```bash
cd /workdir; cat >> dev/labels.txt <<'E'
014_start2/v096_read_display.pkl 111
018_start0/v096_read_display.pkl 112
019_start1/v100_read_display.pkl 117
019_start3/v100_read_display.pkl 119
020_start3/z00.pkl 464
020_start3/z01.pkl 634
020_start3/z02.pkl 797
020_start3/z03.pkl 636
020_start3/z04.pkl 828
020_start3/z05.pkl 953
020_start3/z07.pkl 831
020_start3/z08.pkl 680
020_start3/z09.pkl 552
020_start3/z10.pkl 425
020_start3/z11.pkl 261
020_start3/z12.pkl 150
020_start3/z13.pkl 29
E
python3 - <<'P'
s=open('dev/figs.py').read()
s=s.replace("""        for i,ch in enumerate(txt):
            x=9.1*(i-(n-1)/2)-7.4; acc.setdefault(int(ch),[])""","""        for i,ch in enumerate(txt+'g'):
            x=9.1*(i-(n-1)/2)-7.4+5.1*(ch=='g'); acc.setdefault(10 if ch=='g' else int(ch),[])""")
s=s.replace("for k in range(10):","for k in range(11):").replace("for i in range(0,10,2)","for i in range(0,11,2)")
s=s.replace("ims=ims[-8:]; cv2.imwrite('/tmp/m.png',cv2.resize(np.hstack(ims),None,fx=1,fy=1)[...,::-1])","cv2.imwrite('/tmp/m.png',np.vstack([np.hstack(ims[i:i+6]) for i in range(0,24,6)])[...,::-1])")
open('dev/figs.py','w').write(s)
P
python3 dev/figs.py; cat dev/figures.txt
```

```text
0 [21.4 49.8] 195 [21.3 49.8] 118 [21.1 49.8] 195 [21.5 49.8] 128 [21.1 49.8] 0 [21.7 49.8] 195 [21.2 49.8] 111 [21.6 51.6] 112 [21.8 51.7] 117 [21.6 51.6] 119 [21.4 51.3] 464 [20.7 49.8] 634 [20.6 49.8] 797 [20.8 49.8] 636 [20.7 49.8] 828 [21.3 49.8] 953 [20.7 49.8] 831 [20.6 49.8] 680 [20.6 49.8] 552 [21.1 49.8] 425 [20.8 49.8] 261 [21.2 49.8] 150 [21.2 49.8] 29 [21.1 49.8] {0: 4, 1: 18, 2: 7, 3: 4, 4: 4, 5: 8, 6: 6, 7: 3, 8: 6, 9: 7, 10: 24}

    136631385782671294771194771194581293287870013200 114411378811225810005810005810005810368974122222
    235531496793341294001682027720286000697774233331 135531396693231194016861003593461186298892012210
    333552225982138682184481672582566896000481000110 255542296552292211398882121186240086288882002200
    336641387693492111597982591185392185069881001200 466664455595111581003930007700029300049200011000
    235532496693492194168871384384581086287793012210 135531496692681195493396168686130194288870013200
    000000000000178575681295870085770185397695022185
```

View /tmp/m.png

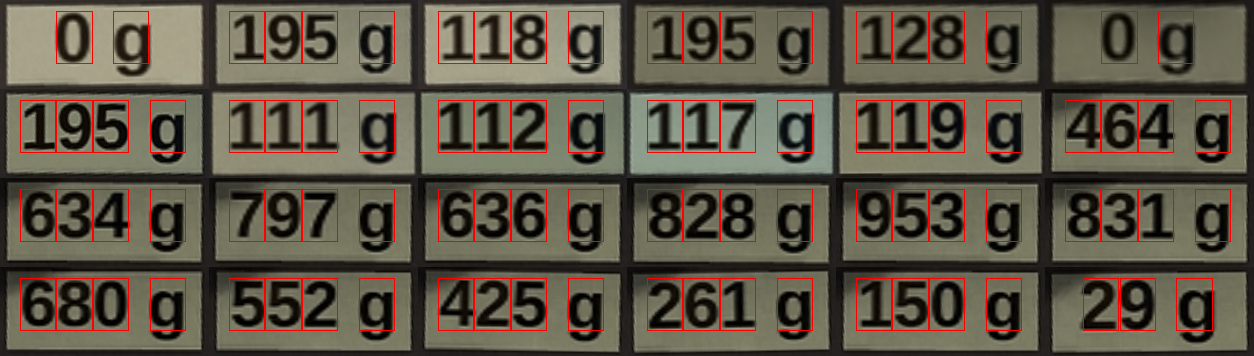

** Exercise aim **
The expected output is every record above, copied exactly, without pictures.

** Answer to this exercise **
```bash
cd /workdir; cat >> dev/labels.txt <<'E'
014_start2/v096_read_display.pkl 111
018_start0/v096_read_display.pkl 112
019_start1/v100_read_display.pkl 117
019_start3/v100_read_display.pkl 119
020_start3/z00.pkl 464
020_start3/z01.pkl 634
020_start3/z02.pkl 797
020_start3/z03.pkl 636
020_start3/z04.pkl 828
020_start3/z05.pkl 953
020_start3/z07.pkl 831
020_start3/z08.pkl 680
020_start3/z09.pkl 552
020_start3/z10.pkl 425
020_start3/z11.pkl 261
020_start3/z12.pkl 150
020_start3/z13.pkl 29
E
python3 - <<'P'
s=open('dev/figs.py').read()
s=s.replace("""        for i,ch in enumerate(txt):
            x=9.1*(i-(n-1)/2)-7.4; acc.setdefault(int(ch),[])""","""        for i,ch in enumerate(txt+'g'):
            x=9.1*(i-(n-1)/2)-7.4+5.1*(ch=='g'); acc.setdefault(10 if ch=='g' else int(ch),[])""")
s=s.replace("for k in range(10):","for k in range(11):").replace("for i in range(0,10,2)","for i in range(0,11,2)")
s=s.replace("ims=ims[-8:]; cv2.imwrite('/tmp/m.png',cv2.resize(np.hstack(ims),None,fx=1,fy=1)[...,::-1])","cv2.imwrite('/tmp/m.png',np.vstack([np.hstack(ims[i:i+6]) for i in range(0,24,6)])[...,::-1])")
open('dev/figs.py','w').write(s)
P
python3 dev/figs.py; cat dev/figures.txt
```

```text
0 [21.4 49.8] 195 [21.3 49.8] 118 [21.1 49.8] 195 [21.5 49.8] 128 [21.1 49.8] 0 [21.7 49.8] 195 [21.2 49.8] 111 [21.6 51.6] 112 [21.8 51.7] 117 [21.6 51.6] 119 [21.4 51.3] 464 [20.7 49.8] 634 [20.6 49.8] 797 [20.8 49.8] 636 [20.7 49.8] 828 [21.3 49.8] 953 [20.7 49.8] 831 [20.6 49.8] 680 [20.6 49.8] 552 [21.1 49.8] 425 [20.8 49.8] 261 [21.2 49.8] 150 [21.2 49.8] 29 [21.1 49.8] {0: 4, 1: 18, 2: 7, 3: 4, 4: 4, 5: 8, 6: 6, 7: 3, 8: 6, 9: 7, 10: 24}

    136631385782671294771194771194581293287870013200 114411378811225810005810005810005810368974122222
    235531496793341294001682027720286000697774233331 135531396693231194016861003593461186298892012210
    333552225982138682184481672582566896000481000110 255542296552292211398882121186240086288882002200
    336641387693492111597982591185392185069881001200 466664455595111581003930007700029300049200011000
    235532496693492194168871384384581086287793012210 135531496692681195493396168686130194288870013200
    000000000000178575681295870085770185397695022185
```

View /tmp/m.png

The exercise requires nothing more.